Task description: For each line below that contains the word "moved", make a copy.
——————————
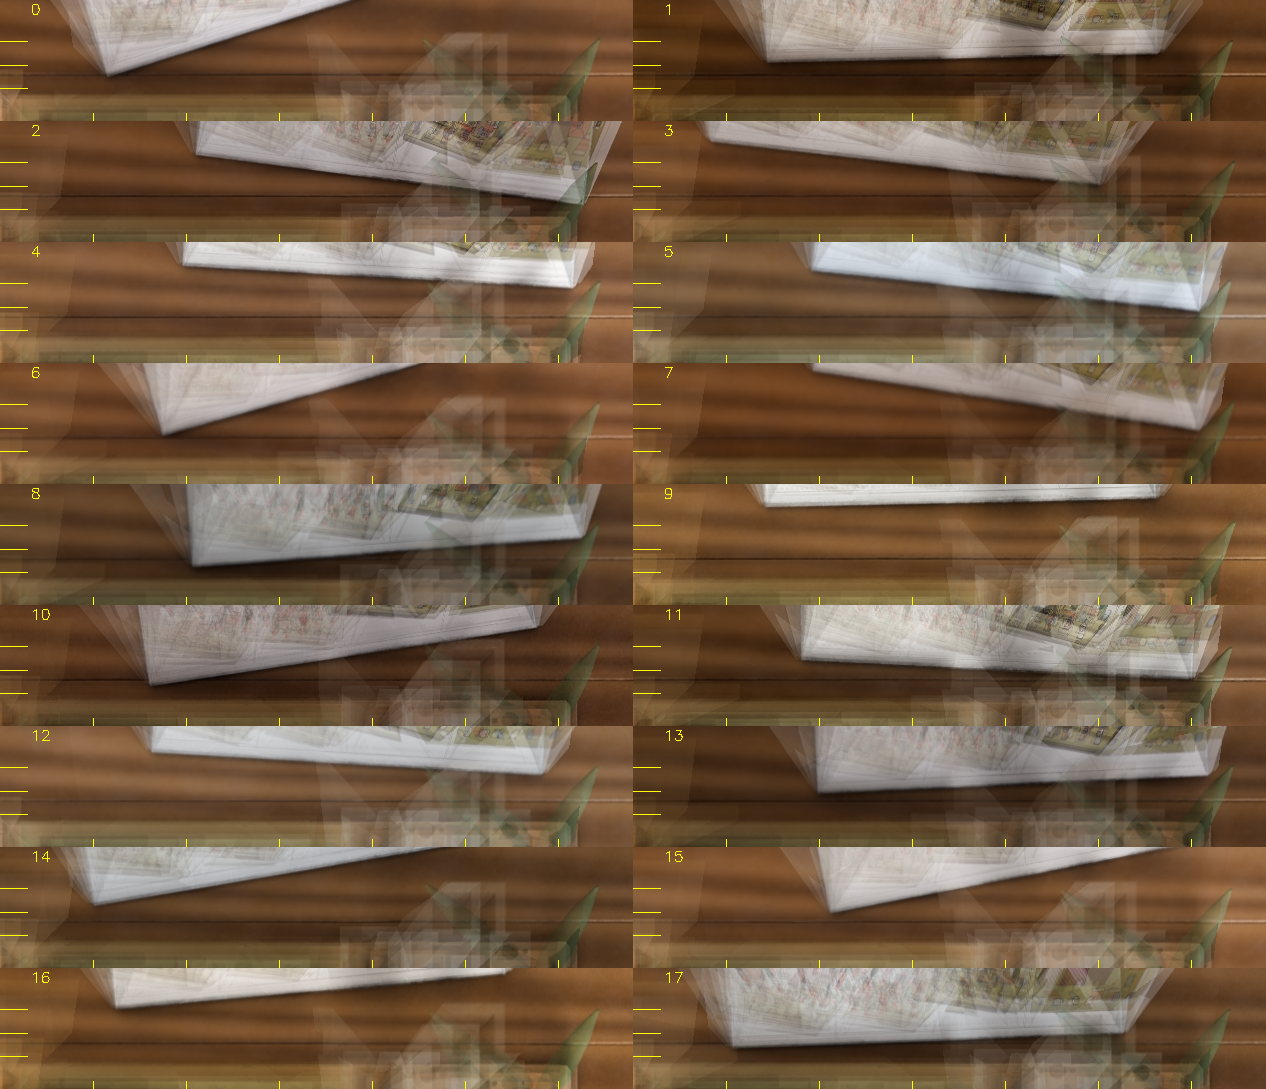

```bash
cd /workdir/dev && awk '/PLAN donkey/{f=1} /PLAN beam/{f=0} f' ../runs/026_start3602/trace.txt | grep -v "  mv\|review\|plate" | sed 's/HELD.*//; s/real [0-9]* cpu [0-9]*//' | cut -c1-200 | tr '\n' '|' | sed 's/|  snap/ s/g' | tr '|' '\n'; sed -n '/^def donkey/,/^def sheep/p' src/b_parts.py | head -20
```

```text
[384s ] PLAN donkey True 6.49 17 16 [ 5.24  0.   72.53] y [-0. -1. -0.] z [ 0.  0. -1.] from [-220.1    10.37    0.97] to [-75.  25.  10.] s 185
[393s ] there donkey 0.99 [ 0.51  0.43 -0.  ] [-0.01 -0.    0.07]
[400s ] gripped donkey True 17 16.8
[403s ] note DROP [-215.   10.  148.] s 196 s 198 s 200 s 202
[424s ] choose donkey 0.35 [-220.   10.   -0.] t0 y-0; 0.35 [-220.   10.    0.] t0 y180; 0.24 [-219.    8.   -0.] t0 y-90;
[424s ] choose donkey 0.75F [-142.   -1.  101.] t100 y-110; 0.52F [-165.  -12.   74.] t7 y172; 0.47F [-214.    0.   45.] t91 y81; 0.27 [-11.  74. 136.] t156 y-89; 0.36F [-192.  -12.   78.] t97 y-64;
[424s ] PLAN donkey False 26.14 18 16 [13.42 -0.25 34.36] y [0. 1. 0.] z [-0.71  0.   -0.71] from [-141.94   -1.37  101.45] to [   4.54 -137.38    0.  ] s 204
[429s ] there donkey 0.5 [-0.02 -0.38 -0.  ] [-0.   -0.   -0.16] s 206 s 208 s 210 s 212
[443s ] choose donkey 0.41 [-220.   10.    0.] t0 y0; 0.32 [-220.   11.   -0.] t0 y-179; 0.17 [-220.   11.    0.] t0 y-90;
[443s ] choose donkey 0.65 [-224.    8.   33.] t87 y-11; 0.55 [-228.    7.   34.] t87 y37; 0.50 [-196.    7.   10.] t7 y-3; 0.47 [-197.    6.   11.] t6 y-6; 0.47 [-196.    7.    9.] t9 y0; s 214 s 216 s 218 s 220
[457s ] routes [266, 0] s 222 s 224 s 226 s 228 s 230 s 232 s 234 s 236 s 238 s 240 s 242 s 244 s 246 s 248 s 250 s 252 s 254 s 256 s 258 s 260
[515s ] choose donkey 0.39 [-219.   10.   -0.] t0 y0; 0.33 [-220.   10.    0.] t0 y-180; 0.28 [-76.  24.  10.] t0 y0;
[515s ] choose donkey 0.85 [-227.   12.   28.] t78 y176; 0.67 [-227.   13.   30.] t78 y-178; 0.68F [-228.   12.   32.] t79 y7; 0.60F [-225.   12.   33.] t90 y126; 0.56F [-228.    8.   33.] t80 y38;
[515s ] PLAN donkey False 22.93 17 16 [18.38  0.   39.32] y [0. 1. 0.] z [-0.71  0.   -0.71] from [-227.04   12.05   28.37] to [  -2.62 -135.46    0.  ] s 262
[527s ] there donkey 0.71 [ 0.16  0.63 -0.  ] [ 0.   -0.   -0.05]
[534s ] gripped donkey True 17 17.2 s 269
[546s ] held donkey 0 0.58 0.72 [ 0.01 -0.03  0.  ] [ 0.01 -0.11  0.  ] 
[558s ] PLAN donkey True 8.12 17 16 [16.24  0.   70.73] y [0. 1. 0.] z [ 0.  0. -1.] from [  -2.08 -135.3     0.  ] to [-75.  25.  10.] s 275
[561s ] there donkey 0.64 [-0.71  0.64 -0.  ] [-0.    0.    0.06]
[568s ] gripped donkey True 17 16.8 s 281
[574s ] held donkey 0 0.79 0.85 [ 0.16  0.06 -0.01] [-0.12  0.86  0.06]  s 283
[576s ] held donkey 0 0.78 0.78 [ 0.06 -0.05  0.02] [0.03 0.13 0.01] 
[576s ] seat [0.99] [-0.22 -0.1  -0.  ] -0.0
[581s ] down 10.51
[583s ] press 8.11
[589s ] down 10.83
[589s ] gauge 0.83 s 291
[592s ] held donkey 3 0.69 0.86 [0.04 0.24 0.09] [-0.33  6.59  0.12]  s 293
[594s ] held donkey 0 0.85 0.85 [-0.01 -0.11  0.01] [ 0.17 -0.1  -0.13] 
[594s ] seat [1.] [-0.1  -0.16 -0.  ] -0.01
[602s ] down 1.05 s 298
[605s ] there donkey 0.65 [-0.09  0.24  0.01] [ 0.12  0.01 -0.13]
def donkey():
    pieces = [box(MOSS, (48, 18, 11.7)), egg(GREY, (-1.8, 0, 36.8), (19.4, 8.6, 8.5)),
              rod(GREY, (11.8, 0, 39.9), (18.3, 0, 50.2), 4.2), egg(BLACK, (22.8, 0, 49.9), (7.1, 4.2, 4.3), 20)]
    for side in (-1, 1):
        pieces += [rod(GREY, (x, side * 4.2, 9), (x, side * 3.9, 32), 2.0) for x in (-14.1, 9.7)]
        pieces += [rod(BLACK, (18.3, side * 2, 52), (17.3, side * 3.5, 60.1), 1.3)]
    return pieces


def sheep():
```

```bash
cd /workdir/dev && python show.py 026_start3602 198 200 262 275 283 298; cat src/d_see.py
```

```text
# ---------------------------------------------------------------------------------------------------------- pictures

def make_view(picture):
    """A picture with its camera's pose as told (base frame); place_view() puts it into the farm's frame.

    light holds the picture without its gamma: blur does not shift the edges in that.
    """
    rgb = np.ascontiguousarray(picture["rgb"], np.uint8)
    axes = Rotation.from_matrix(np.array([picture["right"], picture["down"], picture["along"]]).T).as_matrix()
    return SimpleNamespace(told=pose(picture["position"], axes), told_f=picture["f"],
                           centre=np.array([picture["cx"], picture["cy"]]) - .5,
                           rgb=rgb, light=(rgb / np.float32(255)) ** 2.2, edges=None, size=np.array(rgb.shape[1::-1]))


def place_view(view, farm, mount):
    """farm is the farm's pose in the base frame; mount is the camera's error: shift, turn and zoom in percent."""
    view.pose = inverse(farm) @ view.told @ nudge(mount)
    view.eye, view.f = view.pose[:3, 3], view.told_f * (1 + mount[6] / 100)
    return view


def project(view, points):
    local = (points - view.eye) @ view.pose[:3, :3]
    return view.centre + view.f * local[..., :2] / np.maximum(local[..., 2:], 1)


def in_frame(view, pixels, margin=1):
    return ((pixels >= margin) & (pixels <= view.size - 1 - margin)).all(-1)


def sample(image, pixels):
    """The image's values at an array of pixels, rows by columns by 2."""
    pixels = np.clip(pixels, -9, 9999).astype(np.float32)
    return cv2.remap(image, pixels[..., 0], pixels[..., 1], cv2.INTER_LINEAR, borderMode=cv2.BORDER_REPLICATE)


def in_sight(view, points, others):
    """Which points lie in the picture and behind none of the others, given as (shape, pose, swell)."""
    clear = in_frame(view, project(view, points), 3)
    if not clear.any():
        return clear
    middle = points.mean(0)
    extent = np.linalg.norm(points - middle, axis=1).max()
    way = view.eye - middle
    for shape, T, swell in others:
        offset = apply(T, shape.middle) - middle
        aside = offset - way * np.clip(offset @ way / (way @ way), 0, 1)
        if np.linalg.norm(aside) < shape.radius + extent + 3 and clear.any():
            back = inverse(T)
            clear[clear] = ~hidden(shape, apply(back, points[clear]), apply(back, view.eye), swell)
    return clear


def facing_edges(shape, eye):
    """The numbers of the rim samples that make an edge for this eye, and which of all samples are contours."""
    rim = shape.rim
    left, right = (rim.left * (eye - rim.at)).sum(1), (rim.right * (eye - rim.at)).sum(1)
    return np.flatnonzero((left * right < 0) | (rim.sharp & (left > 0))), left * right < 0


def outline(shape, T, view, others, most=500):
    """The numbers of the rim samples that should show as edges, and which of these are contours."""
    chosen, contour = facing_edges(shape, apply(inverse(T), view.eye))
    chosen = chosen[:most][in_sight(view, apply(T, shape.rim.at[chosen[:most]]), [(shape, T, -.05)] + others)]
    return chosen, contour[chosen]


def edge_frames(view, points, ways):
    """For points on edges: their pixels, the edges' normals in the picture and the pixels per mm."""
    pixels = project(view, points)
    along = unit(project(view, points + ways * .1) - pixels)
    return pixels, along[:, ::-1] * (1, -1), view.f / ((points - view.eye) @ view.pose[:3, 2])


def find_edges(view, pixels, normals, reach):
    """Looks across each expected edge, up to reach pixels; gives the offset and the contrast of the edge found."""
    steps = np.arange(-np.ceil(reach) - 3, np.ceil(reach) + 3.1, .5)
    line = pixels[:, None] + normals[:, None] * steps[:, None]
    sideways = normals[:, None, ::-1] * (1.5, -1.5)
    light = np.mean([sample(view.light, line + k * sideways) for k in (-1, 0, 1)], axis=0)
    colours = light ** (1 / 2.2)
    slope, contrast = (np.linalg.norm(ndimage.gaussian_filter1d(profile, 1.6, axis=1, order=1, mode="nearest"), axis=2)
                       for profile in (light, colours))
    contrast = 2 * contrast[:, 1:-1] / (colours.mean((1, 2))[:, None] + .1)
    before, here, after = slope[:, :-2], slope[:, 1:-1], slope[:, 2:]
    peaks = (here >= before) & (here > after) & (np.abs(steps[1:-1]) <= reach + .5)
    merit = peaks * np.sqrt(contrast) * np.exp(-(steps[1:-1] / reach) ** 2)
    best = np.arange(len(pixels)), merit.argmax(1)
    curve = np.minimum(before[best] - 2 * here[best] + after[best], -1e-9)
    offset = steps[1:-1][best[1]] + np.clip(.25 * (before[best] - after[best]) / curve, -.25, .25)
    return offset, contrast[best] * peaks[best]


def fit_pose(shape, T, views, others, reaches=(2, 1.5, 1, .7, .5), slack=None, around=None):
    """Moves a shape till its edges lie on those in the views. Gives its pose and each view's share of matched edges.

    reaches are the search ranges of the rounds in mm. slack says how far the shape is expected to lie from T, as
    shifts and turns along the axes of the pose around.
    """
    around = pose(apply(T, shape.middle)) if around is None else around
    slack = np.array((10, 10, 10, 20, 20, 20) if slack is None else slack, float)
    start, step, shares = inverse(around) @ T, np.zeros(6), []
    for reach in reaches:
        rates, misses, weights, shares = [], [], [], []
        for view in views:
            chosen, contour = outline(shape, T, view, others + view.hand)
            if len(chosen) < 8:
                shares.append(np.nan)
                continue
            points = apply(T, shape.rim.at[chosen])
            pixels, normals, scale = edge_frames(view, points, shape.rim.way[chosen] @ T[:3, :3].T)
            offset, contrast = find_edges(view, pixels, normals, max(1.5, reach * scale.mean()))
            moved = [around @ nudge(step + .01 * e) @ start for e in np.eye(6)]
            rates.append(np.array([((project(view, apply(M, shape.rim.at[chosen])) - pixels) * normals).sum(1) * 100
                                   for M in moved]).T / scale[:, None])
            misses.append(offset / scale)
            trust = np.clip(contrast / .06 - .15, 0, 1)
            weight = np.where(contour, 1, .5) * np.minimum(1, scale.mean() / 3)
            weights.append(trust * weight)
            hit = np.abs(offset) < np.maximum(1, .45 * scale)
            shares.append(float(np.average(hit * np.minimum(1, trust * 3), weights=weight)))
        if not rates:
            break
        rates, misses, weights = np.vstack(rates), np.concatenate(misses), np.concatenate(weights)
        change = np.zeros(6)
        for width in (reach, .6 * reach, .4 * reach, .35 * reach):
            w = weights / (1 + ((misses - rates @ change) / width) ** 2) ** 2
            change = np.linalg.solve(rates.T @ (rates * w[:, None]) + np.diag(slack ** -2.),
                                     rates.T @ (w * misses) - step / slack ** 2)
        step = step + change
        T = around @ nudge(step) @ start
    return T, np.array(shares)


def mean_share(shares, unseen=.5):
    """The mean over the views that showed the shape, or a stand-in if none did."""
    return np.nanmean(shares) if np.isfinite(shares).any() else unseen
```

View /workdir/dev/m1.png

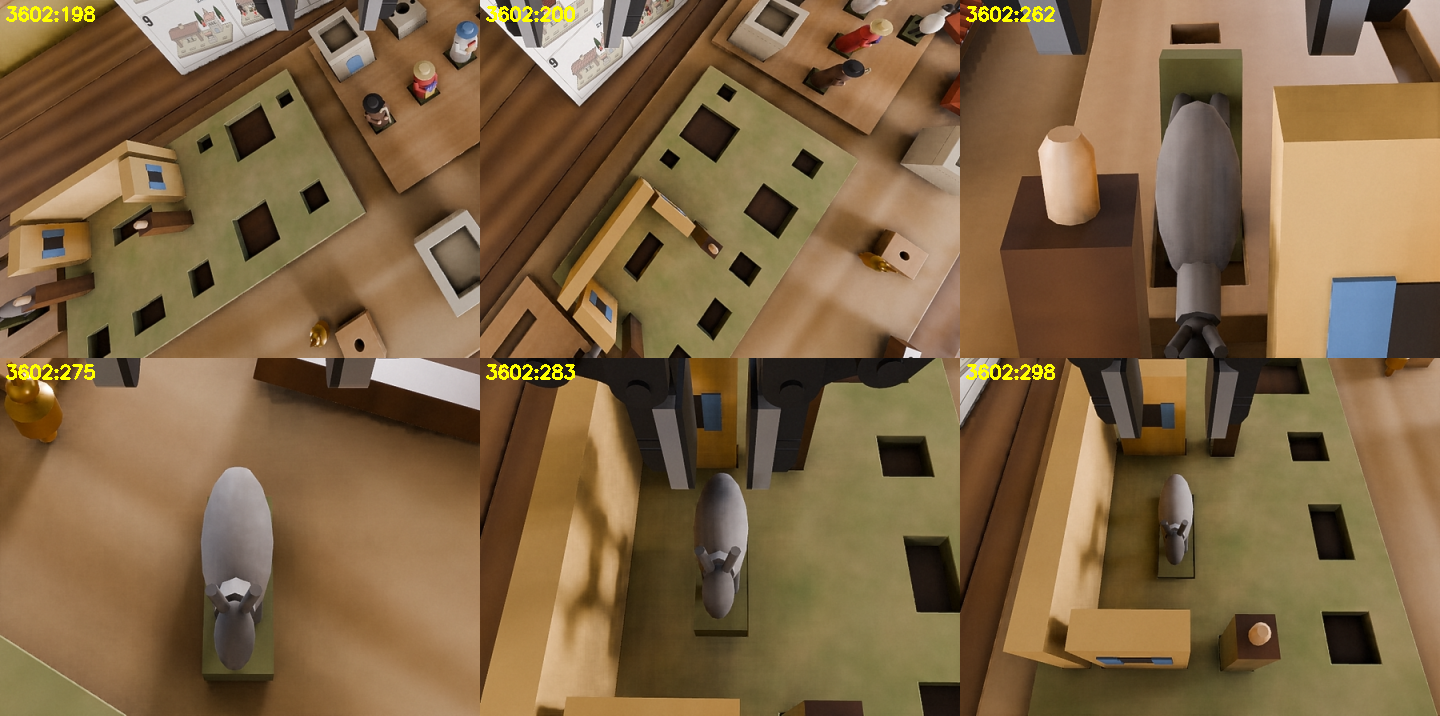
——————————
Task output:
            moved = [around @ nudge(step + .01 * e) @ start for e in np.eye(6)]
                                   for M in moved]).T / scale[:, None])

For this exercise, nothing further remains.